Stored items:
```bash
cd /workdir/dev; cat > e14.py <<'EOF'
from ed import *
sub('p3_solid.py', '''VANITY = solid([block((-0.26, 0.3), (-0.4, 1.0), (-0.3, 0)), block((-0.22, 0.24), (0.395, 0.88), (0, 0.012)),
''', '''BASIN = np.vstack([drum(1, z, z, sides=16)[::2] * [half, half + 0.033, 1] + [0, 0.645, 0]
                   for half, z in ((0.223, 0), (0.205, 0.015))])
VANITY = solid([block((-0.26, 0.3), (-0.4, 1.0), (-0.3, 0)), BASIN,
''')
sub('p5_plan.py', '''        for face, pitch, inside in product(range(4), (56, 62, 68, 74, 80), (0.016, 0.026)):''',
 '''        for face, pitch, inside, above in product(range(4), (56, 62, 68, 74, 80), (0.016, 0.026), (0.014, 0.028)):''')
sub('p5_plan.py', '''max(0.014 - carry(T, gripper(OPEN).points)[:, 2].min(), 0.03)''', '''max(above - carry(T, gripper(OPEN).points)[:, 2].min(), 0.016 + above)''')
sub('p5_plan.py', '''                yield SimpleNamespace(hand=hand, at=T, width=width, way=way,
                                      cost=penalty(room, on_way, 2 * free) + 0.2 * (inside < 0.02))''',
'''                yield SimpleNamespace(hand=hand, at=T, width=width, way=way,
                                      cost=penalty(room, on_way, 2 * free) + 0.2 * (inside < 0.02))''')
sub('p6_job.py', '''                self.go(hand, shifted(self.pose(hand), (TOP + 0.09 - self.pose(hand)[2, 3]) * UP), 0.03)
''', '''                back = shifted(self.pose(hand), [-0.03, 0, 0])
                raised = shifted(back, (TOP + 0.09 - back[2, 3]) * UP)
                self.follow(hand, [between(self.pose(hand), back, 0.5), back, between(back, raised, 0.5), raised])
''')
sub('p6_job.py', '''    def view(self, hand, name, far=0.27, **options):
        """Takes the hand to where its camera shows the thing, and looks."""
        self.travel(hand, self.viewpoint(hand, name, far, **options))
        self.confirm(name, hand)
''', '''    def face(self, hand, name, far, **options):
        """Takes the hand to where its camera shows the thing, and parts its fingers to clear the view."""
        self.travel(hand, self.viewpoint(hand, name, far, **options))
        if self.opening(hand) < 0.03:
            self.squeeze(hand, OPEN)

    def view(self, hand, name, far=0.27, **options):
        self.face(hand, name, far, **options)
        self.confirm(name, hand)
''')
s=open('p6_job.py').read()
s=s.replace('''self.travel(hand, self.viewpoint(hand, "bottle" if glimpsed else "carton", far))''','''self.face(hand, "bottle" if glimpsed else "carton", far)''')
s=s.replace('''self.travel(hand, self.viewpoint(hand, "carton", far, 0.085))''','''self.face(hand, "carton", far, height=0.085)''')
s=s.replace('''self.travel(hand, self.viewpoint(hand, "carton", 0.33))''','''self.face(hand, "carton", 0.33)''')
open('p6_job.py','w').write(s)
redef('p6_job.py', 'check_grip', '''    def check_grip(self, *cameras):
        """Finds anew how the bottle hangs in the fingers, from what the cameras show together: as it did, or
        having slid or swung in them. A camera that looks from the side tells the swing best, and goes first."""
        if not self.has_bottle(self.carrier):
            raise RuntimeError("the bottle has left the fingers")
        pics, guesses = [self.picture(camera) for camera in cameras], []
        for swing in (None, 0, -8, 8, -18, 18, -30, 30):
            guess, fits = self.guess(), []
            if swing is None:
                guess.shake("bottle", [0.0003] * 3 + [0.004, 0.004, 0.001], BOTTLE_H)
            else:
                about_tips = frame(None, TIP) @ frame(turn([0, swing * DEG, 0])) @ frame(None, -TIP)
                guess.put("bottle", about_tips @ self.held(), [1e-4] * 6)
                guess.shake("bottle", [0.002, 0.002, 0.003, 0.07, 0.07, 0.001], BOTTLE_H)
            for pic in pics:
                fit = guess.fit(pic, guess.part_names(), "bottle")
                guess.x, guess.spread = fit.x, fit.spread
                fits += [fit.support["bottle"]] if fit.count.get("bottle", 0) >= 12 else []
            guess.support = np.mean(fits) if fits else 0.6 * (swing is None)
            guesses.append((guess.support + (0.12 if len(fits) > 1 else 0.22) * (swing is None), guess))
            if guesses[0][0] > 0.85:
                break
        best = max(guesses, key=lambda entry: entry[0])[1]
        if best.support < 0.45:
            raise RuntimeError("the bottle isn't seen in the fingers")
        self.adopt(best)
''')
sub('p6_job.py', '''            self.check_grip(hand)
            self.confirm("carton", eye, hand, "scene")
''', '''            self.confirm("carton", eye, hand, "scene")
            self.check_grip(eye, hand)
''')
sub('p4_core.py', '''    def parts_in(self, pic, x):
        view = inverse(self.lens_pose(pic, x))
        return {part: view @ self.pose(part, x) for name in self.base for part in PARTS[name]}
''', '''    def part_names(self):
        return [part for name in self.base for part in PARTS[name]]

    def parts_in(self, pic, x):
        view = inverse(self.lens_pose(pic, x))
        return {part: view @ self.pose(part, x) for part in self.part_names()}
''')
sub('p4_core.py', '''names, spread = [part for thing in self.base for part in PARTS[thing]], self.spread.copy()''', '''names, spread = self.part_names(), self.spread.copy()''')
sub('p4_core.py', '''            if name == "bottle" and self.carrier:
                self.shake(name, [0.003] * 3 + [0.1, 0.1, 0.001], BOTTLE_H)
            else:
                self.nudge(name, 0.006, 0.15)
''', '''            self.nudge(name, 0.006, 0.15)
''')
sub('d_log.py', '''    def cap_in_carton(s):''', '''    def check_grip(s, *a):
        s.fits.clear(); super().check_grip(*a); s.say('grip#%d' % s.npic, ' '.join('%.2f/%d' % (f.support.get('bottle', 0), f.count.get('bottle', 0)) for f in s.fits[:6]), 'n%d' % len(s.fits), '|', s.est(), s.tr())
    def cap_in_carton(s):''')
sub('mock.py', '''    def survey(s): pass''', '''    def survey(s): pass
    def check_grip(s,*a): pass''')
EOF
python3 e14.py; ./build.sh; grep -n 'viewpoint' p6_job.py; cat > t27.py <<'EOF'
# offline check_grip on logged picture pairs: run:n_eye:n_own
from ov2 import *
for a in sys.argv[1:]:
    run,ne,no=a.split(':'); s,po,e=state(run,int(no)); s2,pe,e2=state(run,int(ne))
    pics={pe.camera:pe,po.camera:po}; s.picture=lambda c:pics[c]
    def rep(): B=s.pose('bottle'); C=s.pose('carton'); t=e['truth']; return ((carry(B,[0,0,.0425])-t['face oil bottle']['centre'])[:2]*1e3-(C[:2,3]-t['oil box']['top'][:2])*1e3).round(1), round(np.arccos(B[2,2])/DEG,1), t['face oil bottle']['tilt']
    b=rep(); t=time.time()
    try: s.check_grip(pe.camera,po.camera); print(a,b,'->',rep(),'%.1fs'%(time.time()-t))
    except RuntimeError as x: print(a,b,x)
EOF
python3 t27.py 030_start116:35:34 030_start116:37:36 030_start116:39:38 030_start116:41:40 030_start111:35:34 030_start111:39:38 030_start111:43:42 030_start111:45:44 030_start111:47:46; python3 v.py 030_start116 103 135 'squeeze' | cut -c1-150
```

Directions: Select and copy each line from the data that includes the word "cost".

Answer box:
                                      cost=penalty(room, on_way, 2 * free) + 0.2 * (inside < 0.02))''',
                                      cost=penalty(room, on_way, 2 * free) + 0.2 * (inside < 0.02))''')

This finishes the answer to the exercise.